On week fifty, which contains the Chassidic holiday of Chai Elul, in Perek Shirah it is the ant’s turn to sing. It tells those that are lazy to study its ways and gain wisdom. (Proverbs 6:6) Chai Elul is the birthday of the Ba’al Shem Tov as well as that of the Alter Rebbe. The Ba'al Shem Tov was the founder of the Chassidic movement, and the one who revealed deep secrets of the Torah that enabled every Jew to serve Hashem on a higher level. The Alter Rebbe, who considered himself the spiritual grandson of the Ba'al Shem Tov, was the founder of Chabad Chassidism. The name Chabad is an acronym for the three intellectual sefirot, chochmah, binah and da'at, often translated as wisdom, understanding, and knowledge. The main goal of Chabad Chassidism is to bring light and Chassidic warmth to the intellect, the coldest part of the human being. As mentioned in week twelve, Chassidism lights a certain fire inside the person, a kind of wake up call for us to serve Hashem more appropriately and be more diligent, like the ant.

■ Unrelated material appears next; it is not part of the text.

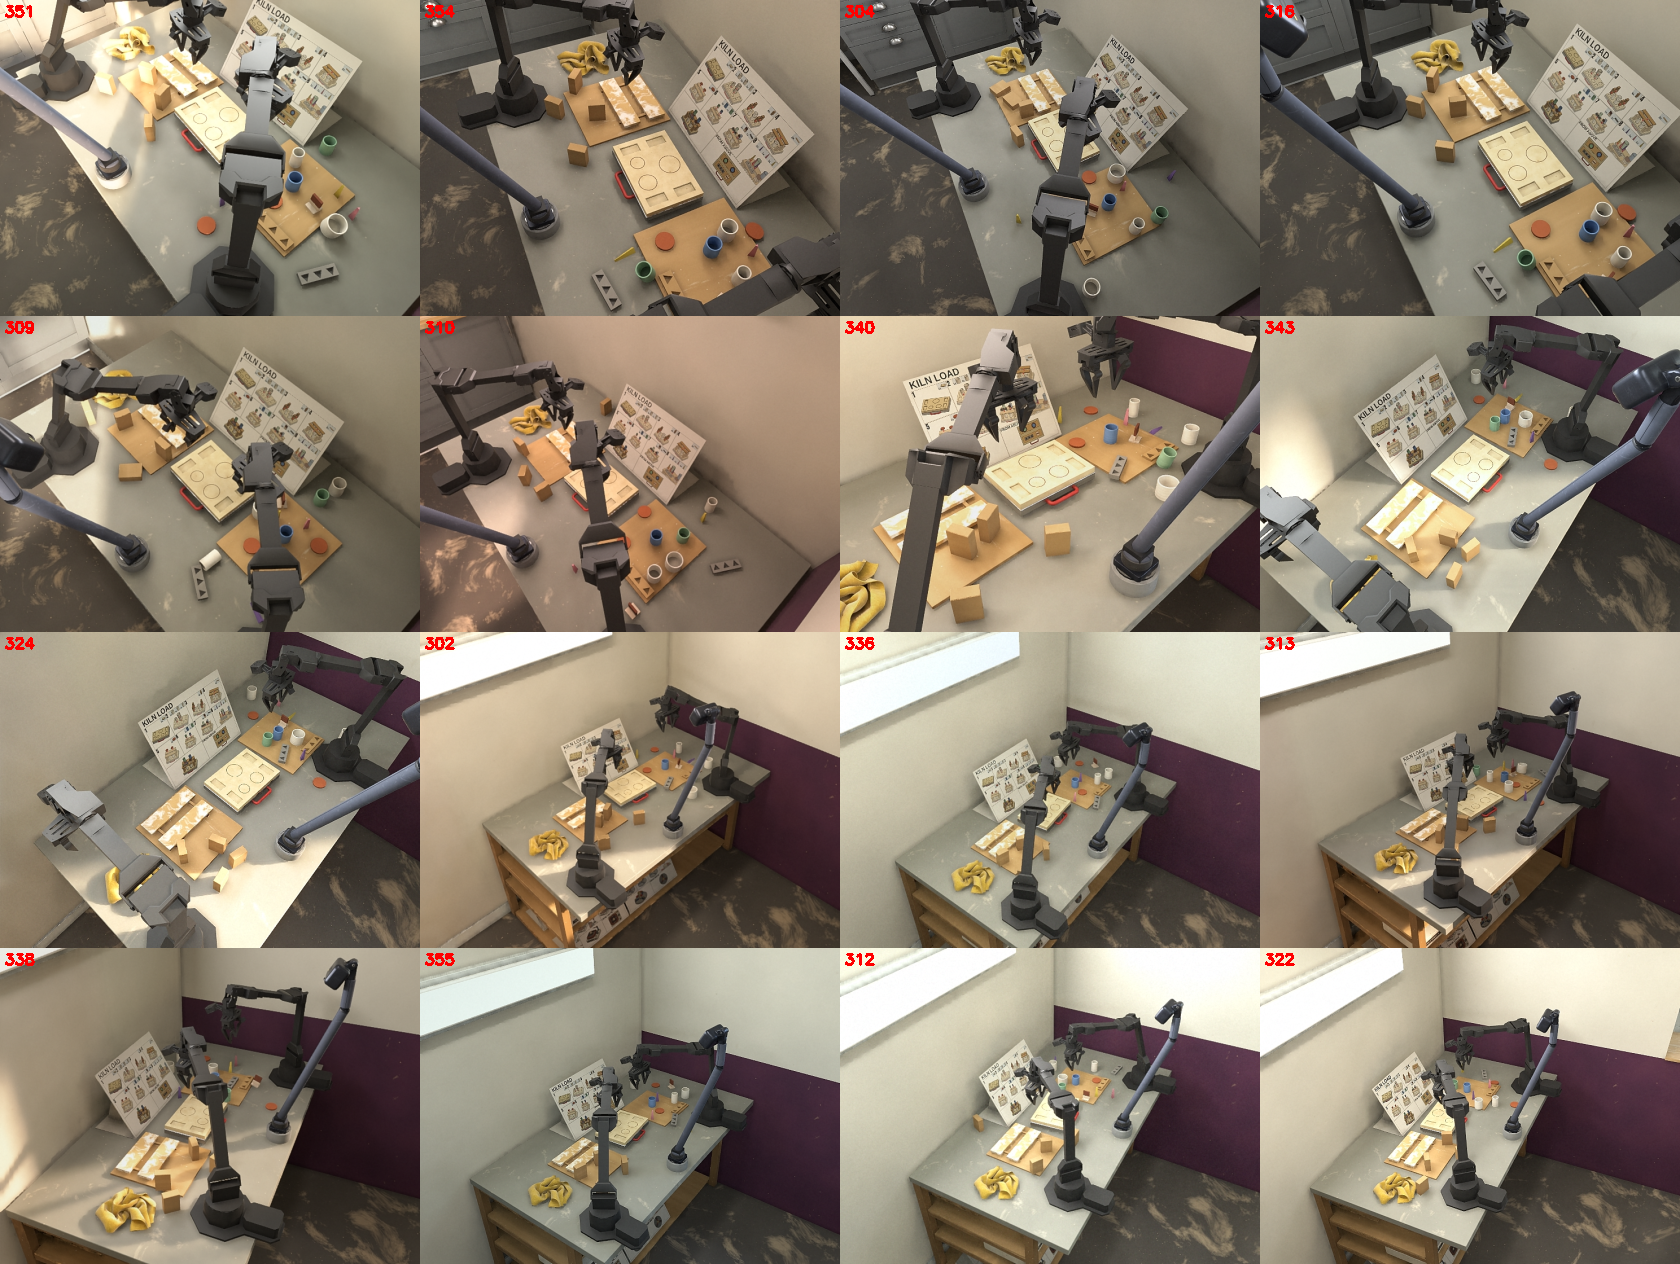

The number fifty represents the festival of Shavuot as well as the Jubilee year. Fifty, like the number eight, symbolizes something extraordinary, beyond nature and beyond human comprehension. The ant is an example of an animal that does not appear to conform to logical parameters. Its force appears to be above comprehension, since it is able to carry loads that are dozens of times its own weight. The ant sings of how we can acquire wisdom, chochmah, by following its own example and behavior. To the extent that we are connected to Hashem, we are also capable of doing things that at first glance appear to be impossible, because G-d’s power is completely beyond nature. When we connect to the immense teshuvah that results from the teachings of the Ba’al Shem Tov and the Alter Rebbe, as well as the many great miracles that took place during their lives, the power and energy we receive on Chai Elul itself is also something that exceeds our comprehension.
In Pirkei Avot, Elisha the son of Avuyah states that those who learn Torah when young are compared to ink written on new paper, while those that learn it in their old age resemble ink written on paper that has been erased. (IV: 20) This first interaction with the Torah, both by a child and by an older person is linked to sefirah of chochmah. Chochmah represents the first contact with the wisdom, that feeling we have when an idea first lights up in our minds.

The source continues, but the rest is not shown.